Для меня же интенсивной терапией оказались дни маминой болезни и ухода: я вылечилась от детства, хоть и не стремилась к этому. Но смерть лечит не спрашивая – никто теперь не назовет меня дочкой, разве что по ошибке...
После похорон брат признался, что хотел бы забыть этот месяц маминого пребывания в больнице и помнить ее такой, какой она была до инсульта. На что я ответила, что этот месяц был частью ее пути. И мне не удастся его забыть.
Ночью моей подруге приснился сон:
– Вижу: на бульваре мама твоя – молодая, щеки розовые, радостная – словно свет от нее исходит. Идет тебе навстречу и машет рукой. Но вдруг останавливается, не доходя, и сворачивает.

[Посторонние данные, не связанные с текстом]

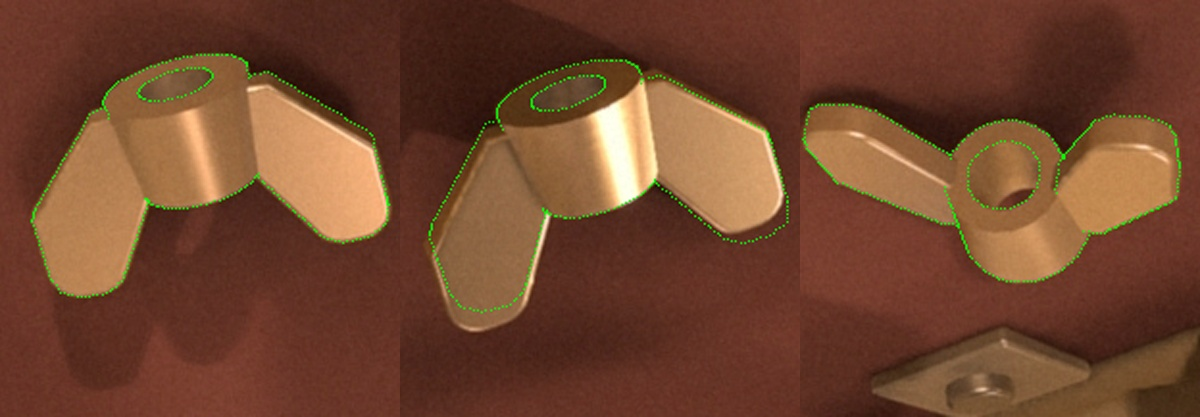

И вы расходитесь каждый своей дорогой: мама своим путем, ты – своим...
...I did it my way.
Мне стало трудно писать. Наверно, это связано с бессвязностью моего внутреннего состояния. С уходом мамы какой-то важный этап жизни окончился, а новый не начался – хотя что такое новый? На самом деле жизнь течет все так же, просто мне кажется, что я выпала из нее. Но и это не совсем верно. Мне как раз хочется жить! Очень хочется. Просто одеться и идти – не разбирая дороги... Во мне такая мешанина чувств и переживаний, что сама путаюсь. Запутавшись, засыпаю.